I keep this older posting at the head of my blog, outlining the viewpoint of all that follows. The particular spirituality of the Appalachian Riders for our Lady is based on our three foundational principles of commitment, continuity and conversation in addition to the general Catholic evangelical counsels of poverty, chastity, obedience and stability adapted to a lay context. The Riders strive to promote a conversational culture, authentically Christian and Catholic, in the midst of a world largely lacking culture of any sort. While somewhat bookish, given our use of books to establish continuity, we prefer conversation over writing and recognize that mere talking is rarely conversation. I think apologetics is a waste of time better spent on positive statement of belief. Our vows of commitment, continuity, and conversation do not necessarily mean that we have any natural inclination or talent in these areas. My own investigations center around the apparent paradox of Christologies seeming to be close together when their related Ecclesiologies are far apart. My booklist (each Rider, during their novitiate, settles on 24 books) is:
- Bible, unabridged Revised Standard Version
- The Liturgy of the Hours, unabridged
- Isaiah commentary; Brevard S. Childs
- Letters; Pope Clement & St Ignatius
- The Confessions; by Saint Augustine
- Dante’s Divine Comedy; Anthony Esolen
- Fifteen Plays; by William Shakespeare
- Complete English Poems; John Donne
- Pride and Prejudice; by Jane Austen
- Methodist Hymnbook-with Tunes 1933
- Collected Poems & Prose; Robert Frost
- The Geometry of Spacetime; Callahan
- Collected Works; Flannery O’Connor
- The Lord of the Rings; J.R.R. Tolkien
- Corinthians commentary; Gordon Fee
- History of the Church; James Hitchcock
- Simple English Propers; Adam Bartlett
- Enchiridion Symbolorum; Denzinger
- Compendium of the Catholic Catechism
My booklist starts with Scripture, centered in the Psalms, and continues its intertwining of history, poetic literature, and philosophy broadly considered up to contemporary times.

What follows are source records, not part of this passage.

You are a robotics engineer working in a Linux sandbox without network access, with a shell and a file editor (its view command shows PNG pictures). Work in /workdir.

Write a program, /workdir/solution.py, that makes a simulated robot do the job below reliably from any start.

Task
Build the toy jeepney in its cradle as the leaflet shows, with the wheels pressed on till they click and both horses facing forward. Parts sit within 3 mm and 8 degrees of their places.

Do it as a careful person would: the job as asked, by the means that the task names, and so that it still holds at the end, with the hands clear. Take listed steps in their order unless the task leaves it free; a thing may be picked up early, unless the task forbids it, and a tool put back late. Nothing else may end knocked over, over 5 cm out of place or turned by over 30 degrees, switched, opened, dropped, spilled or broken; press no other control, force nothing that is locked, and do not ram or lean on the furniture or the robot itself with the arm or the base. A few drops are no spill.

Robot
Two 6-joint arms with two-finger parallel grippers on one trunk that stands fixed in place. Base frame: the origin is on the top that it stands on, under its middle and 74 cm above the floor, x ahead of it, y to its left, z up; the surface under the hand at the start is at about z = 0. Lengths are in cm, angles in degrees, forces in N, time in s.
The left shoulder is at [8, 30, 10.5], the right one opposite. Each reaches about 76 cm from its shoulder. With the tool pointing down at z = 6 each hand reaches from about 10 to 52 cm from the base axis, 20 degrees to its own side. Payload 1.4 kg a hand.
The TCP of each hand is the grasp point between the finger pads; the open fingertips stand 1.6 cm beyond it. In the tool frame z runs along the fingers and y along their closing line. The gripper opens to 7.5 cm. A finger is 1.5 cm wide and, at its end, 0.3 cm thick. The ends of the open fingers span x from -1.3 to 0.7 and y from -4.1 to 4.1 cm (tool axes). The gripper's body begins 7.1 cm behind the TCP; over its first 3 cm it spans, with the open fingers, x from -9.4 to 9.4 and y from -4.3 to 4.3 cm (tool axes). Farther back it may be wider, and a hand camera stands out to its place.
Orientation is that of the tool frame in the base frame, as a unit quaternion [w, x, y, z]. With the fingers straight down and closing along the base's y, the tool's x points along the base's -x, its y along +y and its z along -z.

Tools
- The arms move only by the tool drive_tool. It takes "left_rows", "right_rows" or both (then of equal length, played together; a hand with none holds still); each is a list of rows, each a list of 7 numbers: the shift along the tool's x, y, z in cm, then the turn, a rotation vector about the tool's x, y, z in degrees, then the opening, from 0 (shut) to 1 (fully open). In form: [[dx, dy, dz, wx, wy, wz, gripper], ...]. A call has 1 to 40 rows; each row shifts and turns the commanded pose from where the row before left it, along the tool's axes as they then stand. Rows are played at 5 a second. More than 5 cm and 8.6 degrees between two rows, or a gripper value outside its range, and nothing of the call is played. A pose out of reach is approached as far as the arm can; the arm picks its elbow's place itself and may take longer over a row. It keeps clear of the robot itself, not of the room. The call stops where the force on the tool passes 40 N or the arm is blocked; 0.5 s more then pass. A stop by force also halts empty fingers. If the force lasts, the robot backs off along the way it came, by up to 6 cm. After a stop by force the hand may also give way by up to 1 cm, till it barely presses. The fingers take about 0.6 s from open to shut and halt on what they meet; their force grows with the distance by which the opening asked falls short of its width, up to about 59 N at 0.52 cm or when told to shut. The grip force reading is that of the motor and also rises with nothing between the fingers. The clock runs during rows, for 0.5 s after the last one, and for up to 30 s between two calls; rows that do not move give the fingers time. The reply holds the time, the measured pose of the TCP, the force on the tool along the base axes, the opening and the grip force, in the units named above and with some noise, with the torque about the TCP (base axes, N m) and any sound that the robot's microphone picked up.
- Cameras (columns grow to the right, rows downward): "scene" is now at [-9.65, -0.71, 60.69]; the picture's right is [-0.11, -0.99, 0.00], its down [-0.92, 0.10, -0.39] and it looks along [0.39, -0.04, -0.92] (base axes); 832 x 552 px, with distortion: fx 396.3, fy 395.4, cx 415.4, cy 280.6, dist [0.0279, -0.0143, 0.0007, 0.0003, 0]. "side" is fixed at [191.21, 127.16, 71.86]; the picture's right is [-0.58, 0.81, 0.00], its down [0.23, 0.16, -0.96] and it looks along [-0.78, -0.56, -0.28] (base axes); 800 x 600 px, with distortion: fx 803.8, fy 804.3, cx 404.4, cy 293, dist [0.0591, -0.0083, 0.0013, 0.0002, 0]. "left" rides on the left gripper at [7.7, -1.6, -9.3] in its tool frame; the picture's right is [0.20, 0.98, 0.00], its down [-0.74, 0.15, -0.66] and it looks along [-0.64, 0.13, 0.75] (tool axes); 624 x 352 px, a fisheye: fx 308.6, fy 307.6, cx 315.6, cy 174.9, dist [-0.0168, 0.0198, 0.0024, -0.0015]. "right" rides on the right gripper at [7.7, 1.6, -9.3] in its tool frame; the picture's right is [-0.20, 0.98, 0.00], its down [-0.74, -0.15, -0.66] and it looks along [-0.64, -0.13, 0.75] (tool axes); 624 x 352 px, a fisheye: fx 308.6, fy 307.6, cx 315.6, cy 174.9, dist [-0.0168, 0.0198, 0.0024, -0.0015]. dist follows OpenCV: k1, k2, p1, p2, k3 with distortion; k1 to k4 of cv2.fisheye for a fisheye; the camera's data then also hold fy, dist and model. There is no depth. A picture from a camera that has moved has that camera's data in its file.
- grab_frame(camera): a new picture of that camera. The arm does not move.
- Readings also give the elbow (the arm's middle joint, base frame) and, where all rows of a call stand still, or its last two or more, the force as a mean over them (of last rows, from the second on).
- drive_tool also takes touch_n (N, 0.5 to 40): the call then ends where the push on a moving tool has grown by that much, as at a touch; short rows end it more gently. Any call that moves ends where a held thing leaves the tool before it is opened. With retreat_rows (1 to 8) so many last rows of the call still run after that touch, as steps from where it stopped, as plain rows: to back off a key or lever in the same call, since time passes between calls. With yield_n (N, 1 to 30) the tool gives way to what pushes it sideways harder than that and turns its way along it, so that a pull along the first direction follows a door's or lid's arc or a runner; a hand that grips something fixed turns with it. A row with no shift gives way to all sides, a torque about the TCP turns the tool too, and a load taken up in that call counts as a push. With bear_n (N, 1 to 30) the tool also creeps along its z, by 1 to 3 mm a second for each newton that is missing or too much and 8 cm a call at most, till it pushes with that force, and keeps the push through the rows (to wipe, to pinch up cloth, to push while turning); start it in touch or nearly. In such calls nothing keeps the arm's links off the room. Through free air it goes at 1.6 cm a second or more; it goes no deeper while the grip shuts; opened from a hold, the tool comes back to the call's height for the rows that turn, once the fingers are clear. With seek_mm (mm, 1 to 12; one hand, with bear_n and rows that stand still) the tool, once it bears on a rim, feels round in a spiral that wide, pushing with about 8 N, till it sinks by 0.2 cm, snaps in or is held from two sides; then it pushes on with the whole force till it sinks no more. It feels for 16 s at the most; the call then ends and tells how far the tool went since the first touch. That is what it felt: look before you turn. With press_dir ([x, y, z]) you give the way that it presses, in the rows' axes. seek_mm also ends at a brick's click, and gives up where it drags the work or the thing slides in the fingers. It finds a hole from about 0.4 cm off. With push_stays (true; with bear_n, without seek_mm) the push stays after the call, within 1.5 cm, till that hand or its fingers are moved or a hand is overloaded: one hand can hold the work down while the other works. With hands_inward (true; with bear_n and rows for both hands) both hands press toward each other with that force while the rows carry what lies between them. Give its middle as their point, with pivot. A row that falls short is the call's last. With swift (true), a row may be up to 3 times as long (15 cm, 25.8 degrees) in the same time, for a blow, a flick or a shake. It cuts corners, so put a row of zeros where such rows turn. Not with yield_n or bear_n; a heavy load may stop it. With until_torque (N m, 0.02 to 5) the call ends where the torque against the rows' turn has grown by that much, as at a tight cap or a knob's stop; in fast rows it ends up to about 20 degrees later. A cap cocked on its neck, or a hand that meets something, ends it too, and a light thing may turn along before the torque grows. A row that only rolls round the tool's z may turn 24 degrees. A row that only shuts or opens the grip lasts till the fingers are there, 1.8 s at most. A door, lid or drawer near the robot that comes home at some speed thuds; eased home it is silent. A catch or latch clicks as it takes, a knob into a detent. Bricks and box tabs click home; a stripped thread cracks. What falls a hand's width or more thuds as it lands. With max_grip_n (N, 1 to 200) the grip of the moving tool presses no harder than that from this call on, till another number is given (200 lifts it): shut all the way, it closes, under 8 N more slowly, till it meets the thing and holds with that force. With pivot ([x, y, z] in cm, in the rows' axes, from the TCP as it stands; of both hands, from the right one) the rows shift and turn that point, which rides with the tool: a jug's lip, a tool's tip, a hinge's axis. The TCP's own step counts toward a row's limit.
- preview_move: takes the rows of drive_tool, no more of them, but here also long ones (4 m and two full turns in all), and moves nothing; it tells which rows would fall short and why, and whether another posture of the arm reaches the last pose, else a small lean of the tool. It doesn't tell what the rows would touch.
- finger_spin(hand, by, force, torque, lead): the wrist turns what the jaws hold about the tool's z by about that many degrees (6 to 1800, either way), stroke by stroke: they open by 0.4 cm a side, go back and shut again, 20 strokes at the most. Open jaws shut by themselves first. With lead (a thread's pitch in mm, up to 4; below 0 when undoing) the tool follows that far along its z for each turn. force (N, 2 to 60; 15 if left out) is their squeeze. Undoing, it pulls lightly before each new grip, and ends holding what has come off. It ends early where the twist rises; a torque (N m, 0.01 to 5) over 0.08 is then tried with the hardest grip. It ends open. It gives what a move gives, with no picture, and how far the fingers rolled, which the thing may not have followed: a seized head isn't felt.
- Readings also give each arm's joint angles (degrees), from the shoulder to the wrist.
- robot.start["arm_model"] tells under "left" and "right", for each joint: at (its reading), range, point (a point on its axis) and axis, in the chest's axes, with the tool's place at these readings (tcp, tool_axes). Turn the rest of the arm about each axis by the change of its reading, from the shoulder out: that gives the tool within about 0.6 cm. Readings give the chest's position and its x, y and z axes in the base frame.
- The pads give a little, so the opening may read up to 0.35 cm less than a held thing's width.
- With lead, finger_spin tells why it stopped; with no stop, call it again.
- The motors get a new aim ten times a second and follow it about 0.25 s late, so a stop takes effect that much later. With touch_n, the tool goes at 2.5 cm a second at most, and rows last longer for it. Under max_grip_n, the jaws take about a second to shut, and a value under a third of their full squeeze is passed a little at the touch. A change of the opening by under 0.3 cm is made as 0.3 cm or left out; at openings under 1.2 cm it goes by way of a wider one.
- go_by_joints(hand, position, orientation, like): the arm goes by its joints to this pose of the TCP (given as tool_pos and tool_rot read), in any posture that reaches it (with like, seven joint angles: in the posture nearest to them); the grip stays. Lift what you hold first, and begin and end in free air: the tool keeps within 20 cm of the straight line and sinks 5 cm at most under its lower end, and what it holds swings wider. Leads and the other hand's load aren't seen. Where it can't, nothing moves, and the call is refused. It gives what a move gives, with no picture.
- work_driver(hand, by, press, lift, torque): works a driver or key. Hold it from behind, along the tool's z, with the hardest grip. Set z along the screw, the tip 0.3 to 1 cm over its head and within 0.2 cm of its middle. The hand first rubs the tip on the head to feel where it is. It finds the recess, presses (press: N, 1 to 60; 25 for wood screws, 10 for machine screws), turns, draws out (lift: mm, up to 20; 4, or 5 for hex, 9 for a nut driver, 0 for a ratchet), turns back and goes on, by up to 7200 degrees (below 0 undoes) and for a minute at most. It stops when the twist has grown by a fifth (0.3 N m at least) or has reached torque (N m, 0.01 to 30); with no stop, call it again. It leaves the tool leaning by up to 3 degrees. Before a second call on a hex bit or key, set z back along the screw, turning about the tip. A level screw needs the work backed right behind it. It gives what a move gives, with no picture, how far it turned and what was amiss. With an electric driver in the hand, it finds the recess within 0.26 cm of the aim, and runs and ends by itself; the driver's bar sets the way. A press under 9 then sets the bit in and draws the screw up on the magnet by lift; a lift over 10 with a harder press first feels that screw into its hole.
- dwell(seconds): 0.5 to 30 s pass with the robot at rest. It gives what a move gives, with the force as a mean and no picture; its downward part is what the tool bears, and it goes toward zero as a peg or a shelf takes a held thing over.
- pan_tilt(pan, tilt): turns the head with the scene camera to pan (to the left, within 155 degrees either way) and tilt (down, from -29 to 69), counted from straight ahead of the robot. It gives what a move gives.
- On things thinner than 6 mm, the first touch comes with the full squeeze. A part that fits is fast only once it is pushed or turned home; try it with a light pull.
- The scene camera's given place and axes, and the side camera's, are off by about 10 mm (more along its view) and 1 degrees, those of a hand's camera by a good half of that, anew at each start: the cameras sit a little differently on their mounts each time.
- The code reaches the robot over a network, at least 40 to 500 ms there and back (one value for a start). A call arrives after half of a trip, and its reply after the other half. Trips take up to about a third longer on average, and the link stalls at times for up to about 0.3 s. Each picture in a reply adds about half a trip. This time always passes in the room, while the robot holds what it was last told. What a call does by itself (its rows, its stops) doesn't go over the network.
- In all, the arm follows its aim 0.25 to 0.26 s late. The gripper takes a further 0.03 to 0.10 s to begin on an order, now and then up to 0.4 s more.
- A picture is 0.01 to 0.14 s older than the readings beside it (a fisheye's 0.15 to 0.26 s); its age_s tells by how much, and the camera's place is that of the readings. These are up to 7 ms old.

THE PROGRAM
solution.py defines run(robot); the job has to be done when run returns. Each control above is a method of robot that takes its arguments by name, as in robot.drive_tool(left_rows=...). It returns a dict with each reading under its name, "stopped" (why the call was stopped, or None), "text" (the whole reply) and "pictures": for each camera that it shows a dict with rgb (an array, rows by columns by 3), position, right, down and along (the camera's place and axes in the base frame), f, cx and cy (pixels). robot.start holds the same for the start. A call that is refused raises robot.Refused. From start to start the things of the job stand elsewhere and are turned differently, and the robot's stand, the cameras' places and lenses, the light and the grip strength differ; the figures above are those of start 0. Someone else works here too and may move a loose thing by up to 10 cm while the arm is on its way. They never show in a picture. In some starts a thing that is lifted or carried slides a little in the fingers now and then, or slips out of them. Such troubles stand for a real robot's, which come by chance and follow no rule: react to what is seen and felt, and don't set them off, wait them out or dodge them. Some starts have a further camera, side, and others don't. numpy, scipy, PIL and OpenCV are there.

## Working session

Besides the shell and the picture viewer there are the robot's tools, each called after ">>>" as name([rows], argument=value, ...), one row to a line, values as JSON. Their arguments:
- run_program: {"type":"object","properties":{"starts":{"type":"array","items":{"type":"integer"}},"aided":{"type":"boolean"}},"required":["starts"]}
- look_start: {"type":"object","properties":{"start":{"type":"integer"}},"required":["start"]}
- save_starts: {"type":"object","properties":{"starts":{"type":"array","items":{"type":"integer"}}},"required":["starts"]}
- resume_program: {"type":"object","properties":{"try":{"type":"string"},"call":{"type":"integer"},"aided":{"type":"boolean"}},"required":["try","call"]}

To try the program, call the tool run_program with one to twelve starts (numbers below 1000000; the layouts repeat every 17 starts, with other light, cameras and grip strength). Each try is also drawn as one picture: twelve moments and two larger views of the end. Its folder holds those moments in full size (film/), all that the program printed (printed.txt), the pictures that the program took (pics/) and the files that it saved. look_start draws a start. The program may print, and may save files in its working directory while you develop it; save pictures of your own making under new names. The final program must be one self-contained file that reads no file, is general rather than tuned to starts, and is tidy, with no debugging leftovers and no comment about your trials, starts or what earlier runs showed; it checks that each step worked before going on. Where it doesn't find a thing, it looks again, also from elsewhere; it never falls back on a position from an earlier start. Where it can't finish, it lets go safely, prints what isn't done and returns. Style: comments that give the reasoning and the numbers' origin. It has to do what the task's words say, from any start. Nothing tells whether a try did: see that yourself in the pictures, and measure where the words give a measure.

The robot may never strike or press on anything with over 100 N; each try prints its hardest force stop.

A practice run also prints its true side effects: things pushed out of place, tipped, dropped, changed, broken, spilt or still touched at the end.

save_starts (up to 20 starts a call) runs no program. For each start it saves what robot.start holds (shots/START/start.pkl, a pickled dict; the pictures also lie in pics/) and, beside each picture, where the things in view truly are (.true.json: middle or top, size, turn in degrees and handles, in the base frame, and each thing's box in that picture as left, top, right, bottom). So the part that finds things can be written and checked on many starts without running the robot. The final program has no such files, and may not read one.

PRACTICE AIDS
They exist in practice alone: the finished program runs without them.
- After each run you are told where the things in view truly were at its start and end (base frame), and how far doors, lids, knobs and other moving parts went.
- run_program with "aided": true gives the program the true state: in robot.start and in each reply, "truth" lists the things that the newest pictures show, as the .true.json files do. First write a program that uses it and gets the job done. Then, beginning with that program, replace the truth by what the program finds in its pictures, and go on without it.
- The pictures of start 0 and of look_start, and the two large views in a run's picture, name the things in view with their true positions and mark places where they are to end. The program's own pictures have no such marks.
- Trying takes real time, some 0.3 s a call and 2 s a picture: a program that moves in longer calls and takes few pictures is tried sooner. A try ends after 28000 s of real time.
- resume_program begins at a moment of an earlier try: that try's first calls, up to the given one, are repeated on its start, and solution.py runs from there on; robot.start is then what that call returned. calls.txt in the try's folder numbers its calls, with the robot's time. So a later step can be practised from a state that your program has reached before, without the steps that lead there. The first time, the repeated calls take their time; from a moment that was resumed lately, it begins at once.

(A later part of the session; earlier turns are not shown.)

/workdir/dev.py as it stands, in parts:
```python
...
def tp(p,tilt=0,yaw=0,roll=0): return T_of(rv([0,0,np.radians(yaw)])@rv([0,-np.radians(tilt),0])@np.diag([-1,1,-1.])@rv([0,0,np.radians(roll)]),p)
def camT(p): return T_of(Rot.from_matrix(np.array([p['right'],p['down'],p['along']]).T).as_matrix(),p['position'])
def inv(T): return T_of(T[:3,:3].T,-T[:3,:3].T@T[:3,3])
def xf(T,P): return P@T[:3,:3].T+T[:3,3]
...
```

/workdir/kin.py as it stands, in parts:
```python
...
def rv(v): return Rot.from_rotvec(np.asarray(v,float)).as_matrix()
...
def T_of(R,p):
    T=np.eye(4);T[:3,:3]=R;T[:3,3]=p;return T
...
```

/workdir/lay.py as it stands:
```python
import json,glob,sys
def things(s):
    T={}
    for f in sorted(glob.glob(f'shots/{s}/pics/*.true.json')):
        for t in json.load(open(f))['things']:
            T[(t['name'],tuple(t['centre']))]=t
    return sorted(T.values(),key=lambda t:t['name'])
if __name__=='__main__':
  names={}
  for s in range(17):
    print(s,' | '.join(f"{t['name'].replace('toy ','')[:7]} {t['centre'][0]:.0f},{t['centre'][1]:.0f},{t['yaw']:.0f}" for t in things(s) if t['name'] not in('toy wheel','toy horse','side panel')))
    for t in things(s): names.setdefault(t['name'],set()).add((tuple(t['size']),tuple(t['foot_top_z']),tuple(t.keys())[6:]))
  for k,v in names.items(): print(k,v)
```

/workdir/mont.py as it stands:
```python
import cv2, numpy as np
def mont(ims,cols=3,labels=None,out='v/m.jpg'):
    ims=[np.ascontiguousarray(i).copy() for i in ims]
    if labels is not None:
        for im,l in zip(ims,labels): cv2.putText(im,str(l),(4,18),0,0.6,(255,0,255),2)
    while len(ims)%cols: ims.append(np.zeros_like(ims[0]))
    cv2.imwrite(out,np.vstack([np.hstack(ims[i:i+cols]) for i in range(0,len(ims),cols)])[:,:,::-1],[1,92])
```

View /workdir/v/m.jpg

Essential to the culture of the Appalachian Riders for our Lady is participation in daily Mass at our particular parishes (7am Mass at St Ambrose in Salt Lake City, Utah in my case) and our encouragement of increasing use of the Liturgy of the Hours. We also try to form connections outside the Catholic Church (in my case, with St John’s Anglican, to which my wife belongs).
Thomas Gwyn and MaryAlice Dunbar
Christian Perspectives
I want to commend the Catholic perspective to you. Of course, that raises several questions:
- Is it reasonable to speak of THE Catholic perspective?
- Is my characterization of this perspective warranted?
- Can one also speak of THE Protestant perspective, especially given the range of protestant ecclesial bodies?
I propose that the protestant perspective is that the Christian life is best lived and considered from the primary viewpoint of the individual or, at most, the congregation. On the other hand, I commend the Catholic perspective: the Christian life is best lived and considered from the primary viewpoint of the universal Church, extended in spacetime and militantly subsisting in the Catholic Church whose head steward is the bishop of Rome. After addressing those preliminary questions, I intend to commend the Catholic perspective in three aspects:
- better able to cope with adversity
- more resources for spiritual formation
- closer alignment with the scriptural canon
All these points are controversial; however, I intend not to argue for them but rather to chew on them. The difference between a primarily individual perspective and a primarily ecclesial perspective also has a significant political component since the State desires no competitor to its hegemony (see, for example, Alan Jacobs biography of The Book of Common Prayer which documents how this worked out in England) and hence is inclined to favor an individual perspective which it can divide and conquer.
I’m also assuming that the more alive an entity, the more applicable the principle that the whole is more than the sum of its parts. In addition, whenever possible I’d like to phrase matters sociologically rather than ecclesiologically. A major advantage of a perspective more social than individual is that one can ‘check one’s answers’ — the boredom of, for example, discussion about end-time scenarios or sectarian doctrine being that one can not check one’s theory in one’s day to day life and interactions with others as one can, on the other hand, regarding ethics and how to live in community.